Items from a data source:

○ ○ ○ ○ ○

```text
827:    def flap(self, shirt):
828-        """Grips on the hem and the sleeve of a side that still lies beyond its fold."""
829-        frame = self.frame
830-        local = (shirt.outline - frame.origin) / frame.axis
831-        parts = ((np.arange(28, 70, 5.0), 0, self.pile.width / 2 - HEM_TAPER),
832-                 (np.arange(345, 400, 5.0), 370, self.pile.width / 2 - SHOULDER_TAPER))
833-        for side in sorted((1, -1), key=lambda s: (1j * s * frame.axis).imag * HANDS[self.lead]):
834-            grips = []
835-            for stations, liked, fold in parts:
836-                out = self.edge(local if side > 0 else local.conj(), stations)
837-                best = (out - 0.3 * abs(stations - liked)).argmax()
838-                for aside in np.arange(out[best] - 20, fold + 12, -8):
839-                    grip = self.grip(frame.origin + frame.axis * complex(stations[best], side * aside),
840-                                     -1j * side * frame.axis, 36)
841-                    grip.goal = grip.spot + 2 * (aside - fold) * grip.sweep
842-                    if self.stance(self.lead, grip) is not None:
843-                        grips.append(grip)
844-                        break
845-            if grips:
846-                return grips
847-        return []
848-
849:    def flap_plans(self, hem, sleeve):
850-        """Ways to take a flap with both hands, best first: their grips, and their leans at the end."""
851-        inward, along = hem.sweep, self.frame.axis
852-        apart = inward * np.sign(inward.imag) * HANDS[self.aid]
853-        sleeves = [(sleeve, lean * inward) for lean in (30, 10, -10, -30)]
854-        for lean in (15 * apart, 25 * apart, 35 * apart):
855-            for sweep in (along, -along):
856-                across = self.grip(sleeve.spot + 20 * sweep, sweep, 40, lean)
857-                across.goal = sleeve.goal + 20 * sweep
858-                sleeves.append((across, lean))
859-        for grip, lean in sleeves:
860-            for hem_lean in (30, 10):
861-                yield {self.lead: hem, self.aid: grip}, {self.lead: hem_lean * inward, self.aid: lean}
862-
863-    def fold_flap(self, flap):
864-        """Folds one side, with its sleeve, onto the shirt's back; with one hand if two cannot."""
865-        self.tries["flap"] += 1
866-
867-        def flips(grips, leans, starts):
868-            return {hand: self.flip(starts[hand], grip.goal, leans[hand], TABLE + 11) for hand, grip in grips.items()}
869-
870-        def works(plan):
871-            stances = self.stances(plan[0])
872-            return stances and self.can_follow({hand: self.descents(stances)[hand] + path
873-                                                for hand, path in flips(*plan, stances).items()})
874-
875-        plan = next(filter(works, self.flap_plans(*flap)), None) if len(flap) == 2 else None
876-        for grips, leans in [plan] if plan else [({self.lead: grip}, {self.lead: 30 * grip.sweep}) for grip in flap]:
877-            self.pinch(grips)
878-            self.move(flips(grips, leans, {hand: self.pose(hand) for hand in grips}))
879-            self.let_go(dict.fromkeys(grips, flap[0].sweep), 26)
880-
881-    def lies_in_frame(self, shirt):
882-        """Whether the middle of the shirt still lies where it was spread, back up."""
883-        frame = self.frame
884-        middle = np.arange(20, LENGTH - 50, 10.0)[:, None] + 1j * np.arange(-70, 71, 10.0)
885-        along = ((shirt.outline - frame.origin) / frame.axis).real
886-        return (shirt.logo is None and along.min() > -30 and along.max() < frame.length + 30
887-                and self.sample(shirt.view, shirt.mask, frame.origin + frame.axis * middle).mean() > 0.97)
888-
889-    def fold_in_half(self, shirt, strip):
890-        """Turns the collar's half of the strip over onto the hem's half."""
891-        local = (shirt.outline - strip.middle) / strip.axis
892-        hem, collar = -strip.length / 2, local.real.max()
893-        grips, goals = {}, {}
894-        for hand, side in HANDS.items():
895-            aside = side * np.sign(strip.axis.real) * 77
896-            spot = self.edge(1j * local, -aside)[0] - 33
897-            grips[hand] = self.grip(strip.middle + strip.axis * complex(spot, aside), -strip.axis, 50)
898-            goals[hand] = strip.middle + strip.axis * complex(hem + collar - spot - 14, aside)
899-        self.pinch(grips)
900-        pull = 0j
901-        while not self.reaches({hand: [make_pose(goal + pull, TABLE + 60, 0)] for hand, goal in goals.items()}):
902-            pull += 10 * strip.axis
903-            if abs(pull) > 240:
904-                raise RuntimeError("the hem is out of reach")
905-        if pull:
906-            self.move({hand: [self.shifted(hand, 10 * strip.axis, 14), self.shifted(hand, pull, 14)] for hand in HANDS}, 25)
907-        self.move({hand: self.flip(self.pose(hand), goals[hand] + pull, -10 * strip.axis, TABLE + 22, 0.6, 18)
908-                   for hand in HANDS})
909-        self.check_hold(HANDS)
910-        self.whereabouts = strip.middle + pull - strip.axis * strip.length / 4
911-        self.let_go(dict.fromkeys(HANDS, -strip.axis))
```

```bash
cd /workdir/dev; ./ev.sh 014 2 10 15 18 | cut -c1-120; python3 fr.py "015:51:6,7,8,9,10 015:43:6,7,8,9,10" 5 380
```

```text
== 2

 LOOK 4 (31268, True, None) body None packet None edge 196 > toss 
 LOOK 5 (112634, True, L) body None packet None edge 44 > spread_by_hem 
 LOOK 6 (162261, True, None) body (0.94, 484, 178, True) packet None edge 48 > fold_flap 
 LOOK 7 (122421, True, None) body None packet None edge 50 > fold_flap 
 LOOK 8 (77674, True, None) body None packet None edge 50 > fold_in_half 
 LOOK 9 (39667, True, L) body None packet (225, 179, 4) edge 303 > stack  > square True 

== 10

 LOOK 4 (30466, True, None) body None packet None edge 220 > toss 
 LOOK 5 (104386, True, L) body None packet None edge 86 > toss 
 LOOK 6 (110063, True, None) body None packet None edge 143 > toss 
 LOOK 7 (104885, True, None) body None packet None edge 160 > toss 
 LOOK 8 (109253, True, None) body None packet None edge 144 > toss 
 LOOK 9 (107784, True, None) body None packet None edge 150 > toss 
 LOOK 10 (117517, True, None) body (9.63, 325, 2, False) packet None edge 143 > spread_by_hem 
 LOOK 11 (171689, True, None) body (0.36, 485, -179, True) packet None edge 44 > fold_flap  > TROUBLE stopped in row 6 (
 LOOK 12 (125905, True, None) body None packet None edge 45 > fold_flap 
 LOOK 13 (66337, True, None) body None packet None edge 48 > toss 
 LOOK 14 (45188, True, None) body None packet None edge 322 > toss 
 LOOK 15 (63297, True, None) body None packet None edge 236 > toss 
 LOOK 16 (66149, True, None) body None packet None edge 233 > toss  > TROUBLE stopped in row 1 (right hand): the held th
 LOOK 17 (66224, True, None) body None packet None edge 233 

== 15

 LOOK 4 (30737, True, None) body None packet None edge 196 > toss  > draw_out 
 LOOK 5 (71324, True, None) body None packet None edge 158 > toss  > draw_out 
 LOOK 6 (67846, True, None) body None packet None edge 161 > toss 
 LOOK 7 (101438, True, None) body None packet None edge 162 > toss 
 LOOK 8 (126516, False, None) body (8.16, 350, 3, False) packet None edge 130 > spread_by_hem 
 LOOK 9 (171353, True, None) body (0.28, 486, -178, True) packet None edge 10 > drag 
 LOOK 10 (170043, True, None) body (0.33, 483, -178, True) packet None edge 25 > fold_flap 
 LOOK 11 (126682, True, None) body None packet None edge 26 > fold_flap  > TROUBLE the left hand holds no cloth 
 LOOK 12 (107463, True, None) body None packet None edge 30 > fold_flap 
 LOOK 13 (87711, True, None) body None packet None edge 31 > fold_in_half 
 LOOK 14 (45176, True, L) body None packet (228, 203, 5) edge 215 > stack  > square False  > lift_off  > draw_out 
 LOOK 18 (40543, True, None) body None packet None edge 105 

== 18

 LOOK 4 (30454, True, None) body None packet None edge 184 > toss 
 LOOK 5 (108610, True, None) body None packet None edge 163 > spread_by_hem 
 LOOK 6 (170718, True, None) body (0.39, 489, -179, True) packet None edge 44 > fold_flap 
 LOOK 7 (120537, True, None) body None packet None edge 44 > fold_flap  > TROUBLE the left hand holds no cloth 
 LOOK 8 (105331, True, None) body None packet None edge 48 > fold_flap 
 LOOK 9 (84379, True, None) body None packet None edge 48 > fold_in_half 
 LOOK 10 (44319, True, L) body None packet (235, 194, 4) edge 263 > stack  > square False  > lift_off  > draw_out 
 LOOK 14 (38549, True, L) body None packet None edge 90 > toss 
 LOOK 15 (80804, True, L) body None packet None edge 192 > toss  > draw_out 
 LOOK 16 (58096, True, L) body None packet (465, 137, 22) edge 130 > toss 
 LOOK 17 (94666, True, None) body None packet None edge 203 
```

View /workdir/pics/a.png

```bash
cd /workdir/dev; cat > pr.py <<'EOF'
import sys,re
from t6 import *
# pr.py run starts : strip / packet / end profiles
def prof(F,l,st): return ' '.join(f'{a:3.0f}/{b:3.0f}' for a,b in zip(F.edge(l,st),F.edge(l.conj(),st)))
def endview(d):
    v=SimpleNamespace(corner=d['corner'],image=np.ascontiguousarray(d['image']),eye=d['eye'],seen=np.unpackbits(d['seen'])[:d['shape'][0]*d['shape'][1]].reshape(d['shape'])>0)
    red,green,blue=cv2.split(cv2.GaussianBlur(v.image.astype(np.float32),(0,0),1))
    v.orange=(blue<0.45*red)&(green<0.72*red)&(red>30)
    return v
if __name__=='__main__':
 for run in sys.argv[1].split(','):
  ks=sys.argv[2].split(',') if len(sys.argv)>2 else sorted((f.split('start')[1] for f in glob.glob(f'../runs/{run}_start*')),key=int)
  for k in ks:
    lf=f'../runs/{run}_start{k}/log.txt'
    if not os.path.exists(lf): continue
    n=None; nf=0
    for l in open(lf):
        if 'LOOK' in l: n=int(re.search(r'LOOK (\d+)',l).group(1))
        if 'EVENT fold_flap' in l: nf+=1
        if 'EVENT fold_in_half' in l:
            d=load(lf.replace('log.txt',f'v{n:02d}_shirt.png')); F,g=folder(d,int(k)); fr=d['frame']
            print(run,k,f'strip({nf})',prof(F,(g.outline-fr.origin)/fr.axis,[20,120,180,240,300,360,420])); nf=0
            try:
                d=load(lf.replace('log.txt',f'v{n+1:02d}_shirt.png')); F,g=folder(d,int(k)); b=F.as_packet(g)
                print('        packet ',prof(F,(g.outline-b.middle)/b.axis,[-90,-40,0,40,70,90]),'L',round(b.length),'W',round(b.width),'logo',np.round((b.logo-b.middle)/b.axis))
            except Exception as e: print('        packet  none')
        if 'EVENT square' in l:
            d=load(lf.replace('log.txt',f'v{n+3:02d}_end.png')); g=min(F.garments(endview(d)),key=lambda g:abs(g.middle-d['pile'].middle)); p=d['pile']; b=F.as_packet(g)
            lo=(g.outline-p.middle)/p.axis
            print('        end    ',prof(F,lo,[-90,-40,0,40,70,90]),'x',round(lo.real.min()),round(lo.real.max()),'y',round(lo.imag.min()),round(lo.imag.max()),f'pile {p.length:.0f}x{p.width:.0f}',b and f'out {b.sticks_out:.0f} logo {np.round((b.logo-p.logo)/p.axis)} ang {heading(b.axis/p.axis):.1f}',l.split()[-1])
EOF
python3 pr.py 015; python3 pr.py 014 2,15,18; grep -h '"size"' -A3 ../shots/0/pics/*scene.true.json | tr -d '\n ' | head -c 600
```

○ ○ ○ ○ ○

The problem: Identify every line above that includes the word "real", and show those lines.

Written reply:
885-        along = ((shirt.outline - frame.origin) / frame.axis).real
892-        hem, collar = -strip.length / 2, local.real.max()
895-            aside = side * np.sign(strip.axis.real) * 77
            print('        end    ',prof(F,lo,[-90,-40,0,40,70,90]),'x',round(lo.real.min()),round(lo.real.max()),'y',round(lo.imag.min()),round(lo.imag.max()),f'pile {p.length:.0f}x{p.width:.0f}',b and f'out {b.sticks_out:.0f} logo {np.round((b.logo-p.logo)/p.axis)} ang {heading(b.axis/p.axis):.1f}',l.split()[-1])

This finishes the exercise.